Virginia Law Breach of Contract

Courts in many jurisdictions work hard to prevent parties from turning any breach of contract, no matter how egregious, into a tort action. Plaintiffs often want to add tort claims because they may be able to claim additional damages that would not be available in a non-contractual vanilla situation. In addition, a tort action may result in the plaintiff receiving exemplary or punitive damages or a multiple of damages, as well as attorneys` fees. Whether there is a breach of contract depends on a number of complex legal and factual issues, and each case is different. If you or your company have contractual issues and would like to speak to an experienced contract attorney, please contact Bob Byrne at byrne@martinwrenlaw.com or 434-817-3100. Inconsistencies in the terms of the contract may result in a breach of contract. It is important to create a contract that accurately lists all the expected conditions and consequences. In addition, all parties must be fully aware of the contract they are signing. The State of Virginia requires that in order to prove liability, the plaintiff must prove that the other party failed to comply with the terms of the contract.

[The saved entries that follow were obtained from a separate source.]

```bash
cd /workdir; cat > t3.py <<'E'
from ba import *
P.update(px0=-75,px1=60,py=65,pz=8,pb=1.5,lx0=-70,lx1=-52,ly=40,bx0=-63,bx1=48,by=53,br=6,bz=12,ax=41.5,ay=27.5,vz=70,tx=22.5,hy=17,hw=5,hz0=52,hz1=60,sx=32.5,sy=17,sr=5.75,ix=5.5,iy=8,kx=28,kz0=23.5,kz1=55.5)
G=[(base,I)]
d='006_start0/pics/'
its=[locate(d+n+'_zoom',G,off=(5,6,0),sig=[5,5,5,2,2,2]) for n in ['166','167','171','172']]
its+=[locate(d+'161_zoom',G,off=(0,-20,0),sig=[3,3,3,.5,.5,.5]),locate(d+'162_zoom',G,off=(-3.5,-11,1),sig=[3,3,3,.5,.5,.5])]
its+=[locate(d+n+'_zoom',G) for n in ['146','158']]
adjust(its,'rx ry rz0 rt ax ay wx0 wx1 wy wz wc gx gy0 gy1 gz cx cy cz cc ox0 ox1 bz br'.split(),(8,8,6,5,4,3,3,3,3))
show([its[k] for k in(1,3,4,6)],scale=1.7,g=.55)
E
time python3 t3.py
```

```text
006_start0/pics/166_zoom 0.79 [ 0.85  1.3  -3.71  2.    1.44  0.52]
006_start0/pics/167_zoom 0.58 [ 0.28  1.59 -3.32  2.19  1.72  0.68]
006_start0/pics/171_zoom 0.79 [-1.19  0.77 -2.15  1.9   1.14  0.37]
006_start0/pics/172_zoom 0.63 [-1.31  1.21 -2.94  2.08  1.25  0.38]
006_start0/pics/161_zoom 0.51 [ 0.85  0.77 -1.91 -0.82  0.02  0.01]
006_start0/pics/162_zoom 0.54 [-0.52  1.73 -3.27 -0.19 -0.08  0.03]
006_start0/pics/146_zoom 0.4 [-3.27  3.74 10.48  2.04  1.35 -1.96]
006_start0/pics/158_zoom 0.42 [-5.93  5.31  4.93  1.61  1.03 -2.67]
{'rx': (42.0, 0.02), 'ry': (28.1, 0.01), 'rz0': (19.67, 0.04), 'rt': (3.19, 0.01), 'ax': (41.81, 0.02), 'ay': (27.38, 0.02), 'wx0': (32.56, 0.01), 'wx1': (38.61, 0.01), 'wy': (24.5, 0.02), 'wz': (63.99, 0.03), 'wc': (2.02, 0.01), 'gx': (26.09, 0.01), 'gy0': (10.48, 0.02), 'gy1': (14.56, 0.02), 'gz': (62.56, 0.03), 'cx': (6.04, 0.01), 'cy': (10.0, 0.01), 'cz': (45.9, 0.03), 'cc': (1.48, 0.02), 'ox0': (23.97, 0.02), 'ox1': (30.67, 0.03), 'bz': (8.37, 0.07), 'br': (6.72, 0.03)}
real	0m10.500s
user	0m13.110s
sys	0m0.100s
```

It is also important to understand the implied standard of good faith. A standard of good faith may be used to determine that there has been a breach of contract. Both parties also have the option of asking a Virginia civil court to review the dispute and make decisions about what the contract requires, whether there has been a material breach, and whether damages have occurred. However, the courts may order only remedies provided for by Commonwealth law.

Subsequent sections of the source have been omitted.